Als erfolgreicher Thriller-Autor weiß Frank Schätzing, dass die erschreckendsten Momente nicht herbeiphantasiert, sondern lediglich entdeckt und herausgestellt werden müssen. Das Furchtbare nimmt täglich seinen Lauf. Auch in seinem aktuellen Buch, welches den programmatischen Titel "Was, wenn wir einfach die Welt retten?" trägt, folgt Schätzing dieser Maxime. Er schreibt über Klimaschutzpolitik.
Die Klimakrise ist ein Bestsellergarant. Belletristische Werke näheren sich dem Thema nicht erst seit Gestern. Erinnern wir uns etwa nur an T.C. Boyles vor etwa 20 Jahren erschienen Roman "Ein Freund der Erde" oder an die Bücher von Dirk C. Fleck, der als Begründer des deutschen Öko-Thrillers gilt. Egal, ob als fiktionale Dystopie oder als Abbildung der Realität, das Thema Klimawandel brachte über die Jahre hinweg immer wieder poetisch verpackte Handlungsanweisungen auf den Weg.
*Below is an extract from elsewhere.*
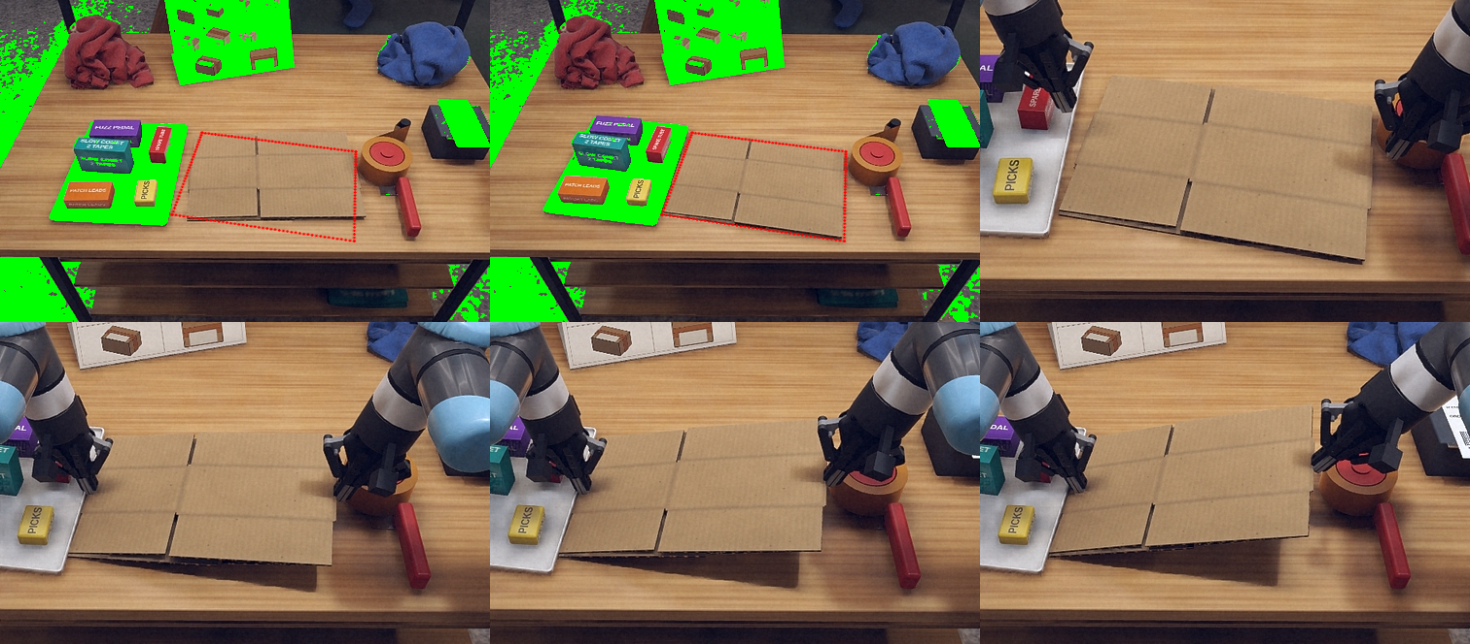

Auch Frank Schätzing hatte das Thema bereits in seinem 2004 erschienen Thriller "Der Schwarm" verarbeitet, in dem Meerestiere plötzlich ein abnormales Verhalten an den Tag legten. Sein aktuelles Buch ist mit dem ominösen Titel "Was, wenn wir einfach die Welt retten?" überschrieben. Dieses mal handelt es sich allerdings um kein belletristisches Werk.
"Let´s do it!"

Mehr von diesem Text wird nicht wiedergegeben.